Although the kids may be out of school for the summer, the opportunity to learn hasn’t taken a vacation.
With the Volkswagen-sponsored Engineering VOLunteers for Tenth Graders, or eVOL10, now under way at UT’s College of Engineering, students in high school and middle school are getting a chance to take a deeper look into future possibilities in science, technology, engineering, and mathematics, or STEM.
“This is a chance for students from around the United States to come here and see not only what a STEM education can mean, but what we can offer at UT specifically, as well,” said Travis Griffin, director of the college’s diversity programs. “That includes everything from living on campus to getting ACT prep.”

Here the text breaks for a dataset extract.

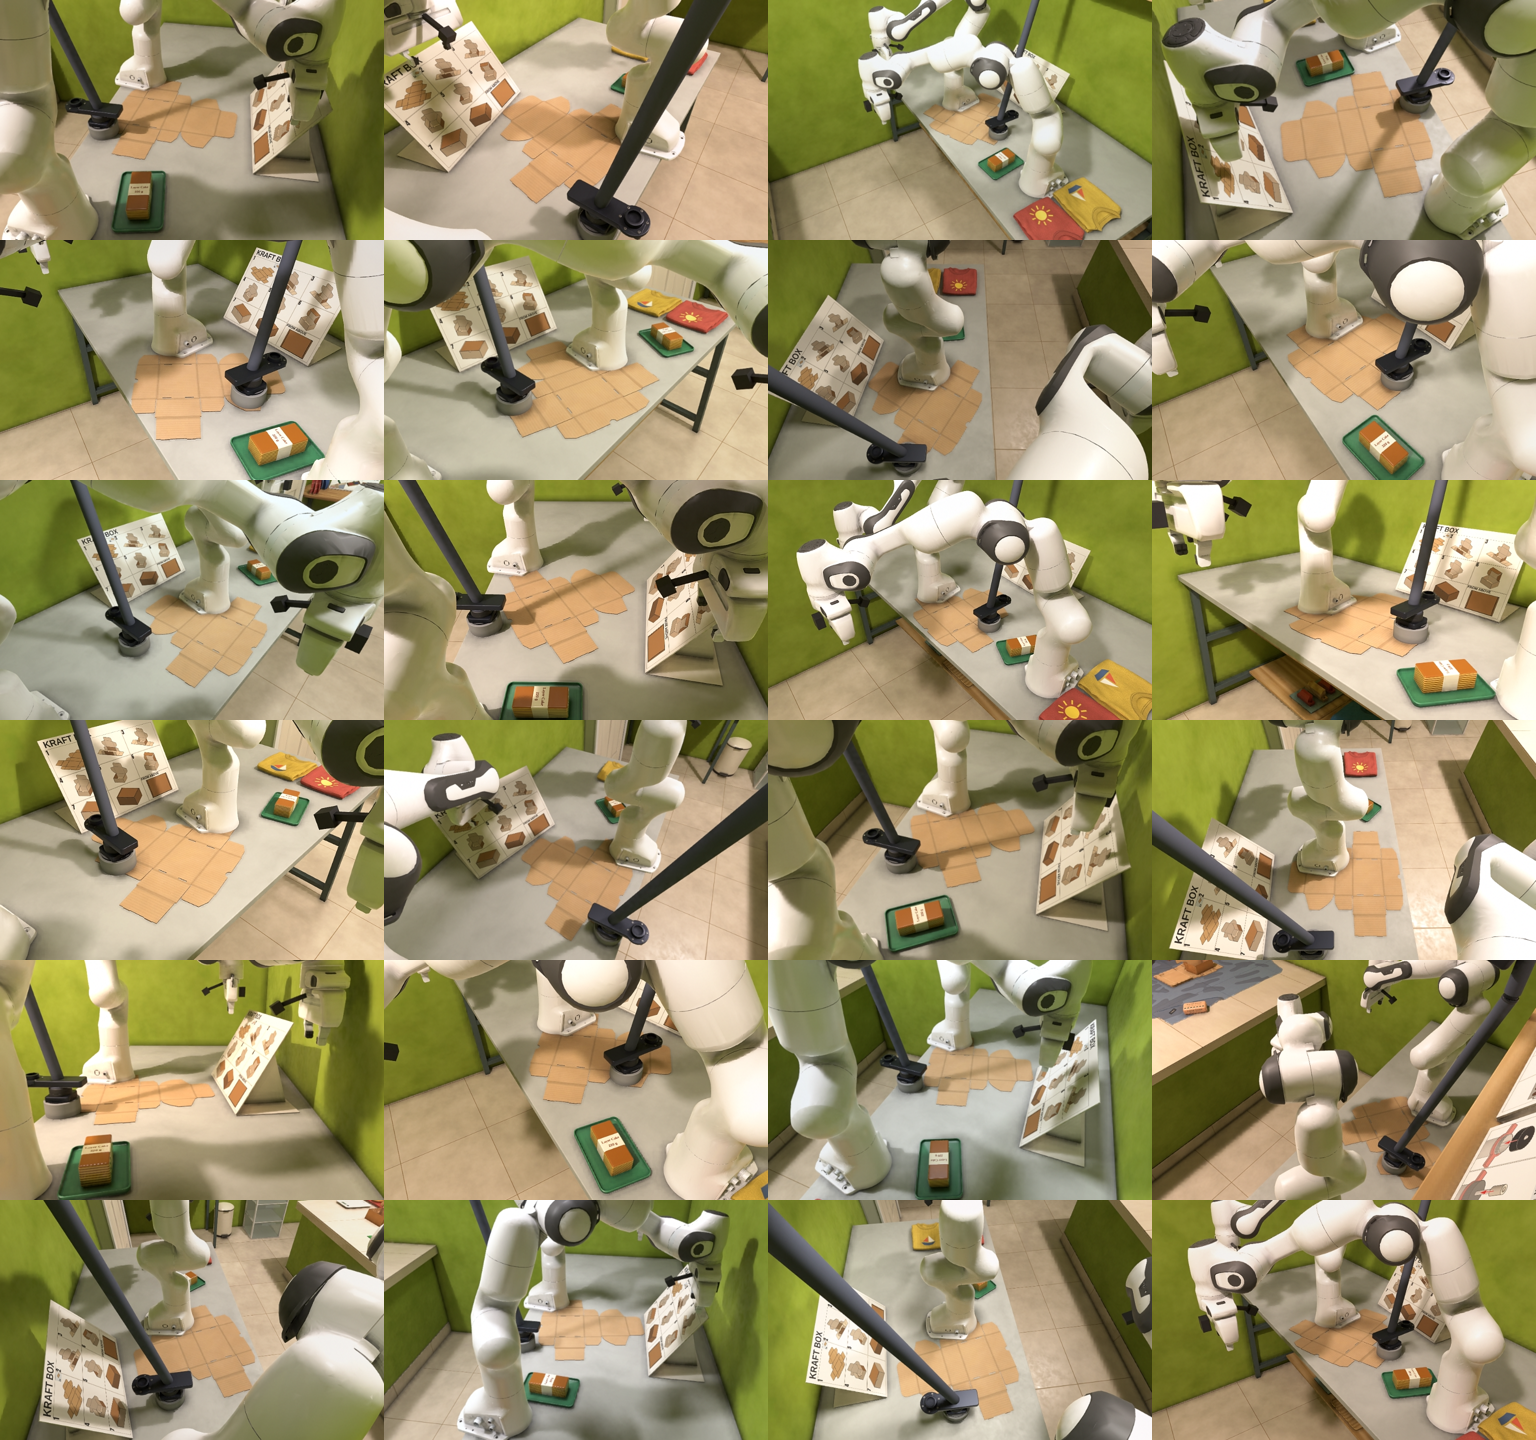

The camp features an in-depth look at chemistry, automotive design, chemical engineering, and manufacturing, and gives the company a chance to support the next generation of researchers and engineers.
“The development of young minds and sparking an interest in the sciences is a critical aspect of our support of this program,” said Sebastian Patta, executive vice president of human resources at Volkswagen Chattanooga. “This camp is an example of our commitment to education and of our ongoing relationship with UT.”
A key component of the camp will see students team up to design and build their own chemically powered cars.
Giving it a real-world edge, teams will have to come up with a variety of business strategies, as though launching a product for a company such as Volkswagen.
“Students have to design and construct a car out of small building blocks that is sturdy enough to support the weight of a bottle containing the chemicals that will propel the car forward,” said Gabriel Goenaga, senior research associate in chemical engineering and leader of the automotive portion of the camp. “The car that wins the competition is the car that travels the farthest.”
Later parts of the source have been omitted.